Woodson never has coached a playoff game in Indianapolis, but Knicks fans have seen plenty of them. They can reinforce just how difficult an environment it is. Back at old Market Square Arena, the incessant sound effect of a buzzing Indy car engine could drive lesser players to distraction. The Fieldhouse is a bit more sophisticated but no less intimidating.

For stretches this season the Pacers have had to answer questions about their home crowds, which weren’t always robust. They drew 662,399 people, an average of 16,156 in the 18,165-seat Fieldhouse, the eighth-lowest total in the 30-team league.

But that won’t be an issue tonight, or Tuesday, when you can believe the people will come with the same force and the same fury as they did in 1994 and ’95, in 1998 and ’99 and 2000, the very heart of the old-school Knicks-Pacers rivalry. We tend to remember all the times Reggie Miller walked into Madison Square Garden and broke the Knicks’ hearts, but the Knicks won would-be elimination games at Market Square in ’94 and ’95 and they won twice in the East Finals in 1999.

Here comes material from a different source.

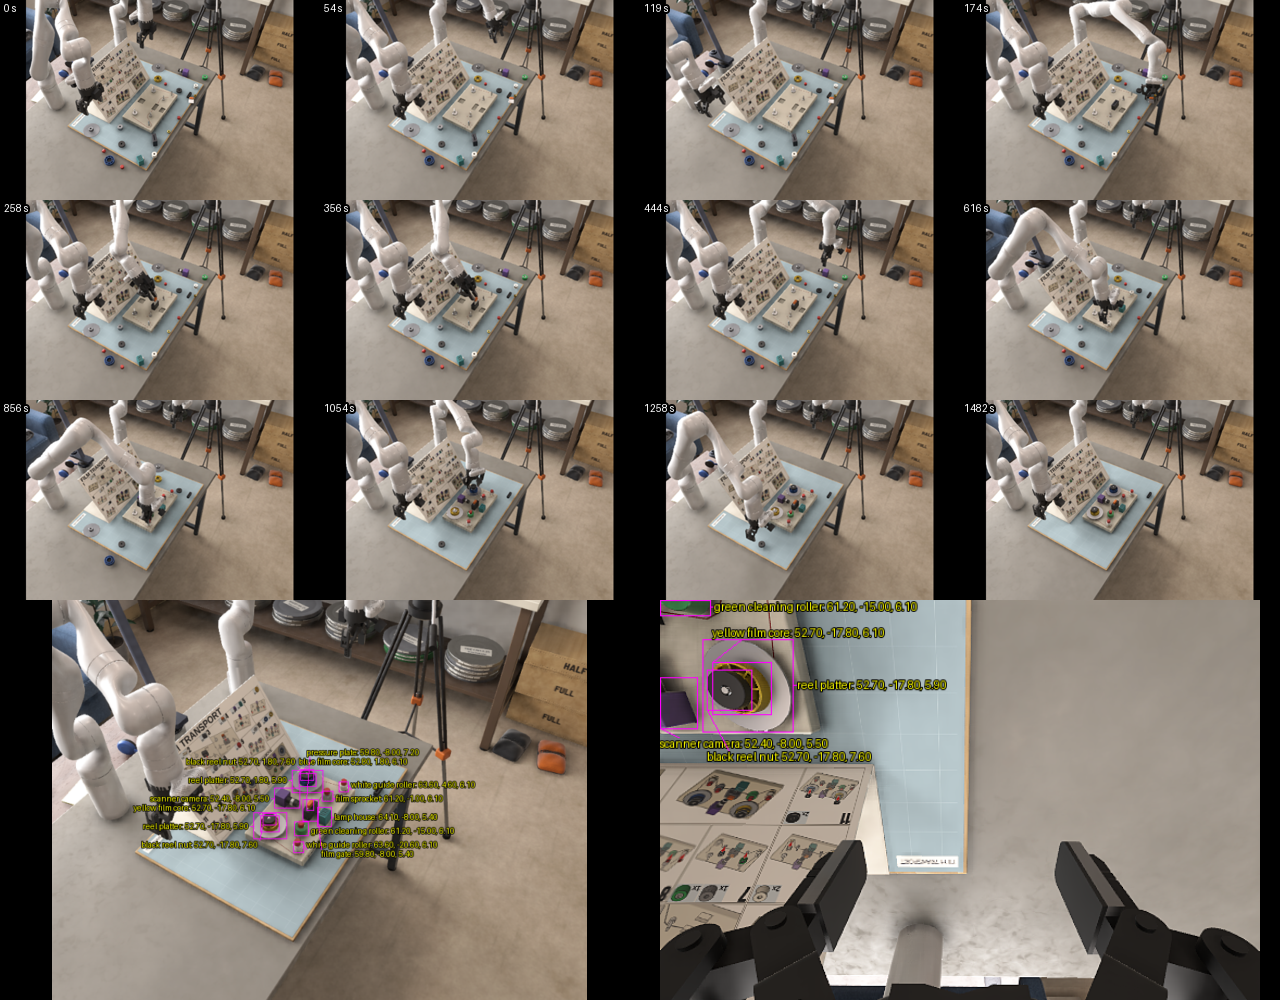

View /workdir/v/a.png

A year earlier, in a script somewhat similar to the one they face tonight, they welcomed back an injured star in Indianapolis. In 1998, that was Patrick Ewing, who missed the last 56 games of the regular season and the first six games of the playoffs before suiting up for Game 2 of the Eastern semis against Indiana. Ewing was rusty, the Knicks overmatched, and they lost in five games with him when, in all likelihood, they would have lost in five without him.

Fifteen years later, these Knicks will ask far less of Amar’e Stoudemire than those Knicks asked of Ewing, but they are hopeful Stoudemire can bring a presence inside and length they desperately need against the Pacers’ Redwood frontcourt. And that maybe he can add a little something on offense, too, just enough to get them what they need.

Enough to steal one tonight — or Tuesday.

Enough to escape what promises to be a loud, lively funhouse of a fieldhouse with their season alive and their ambitions fully intact.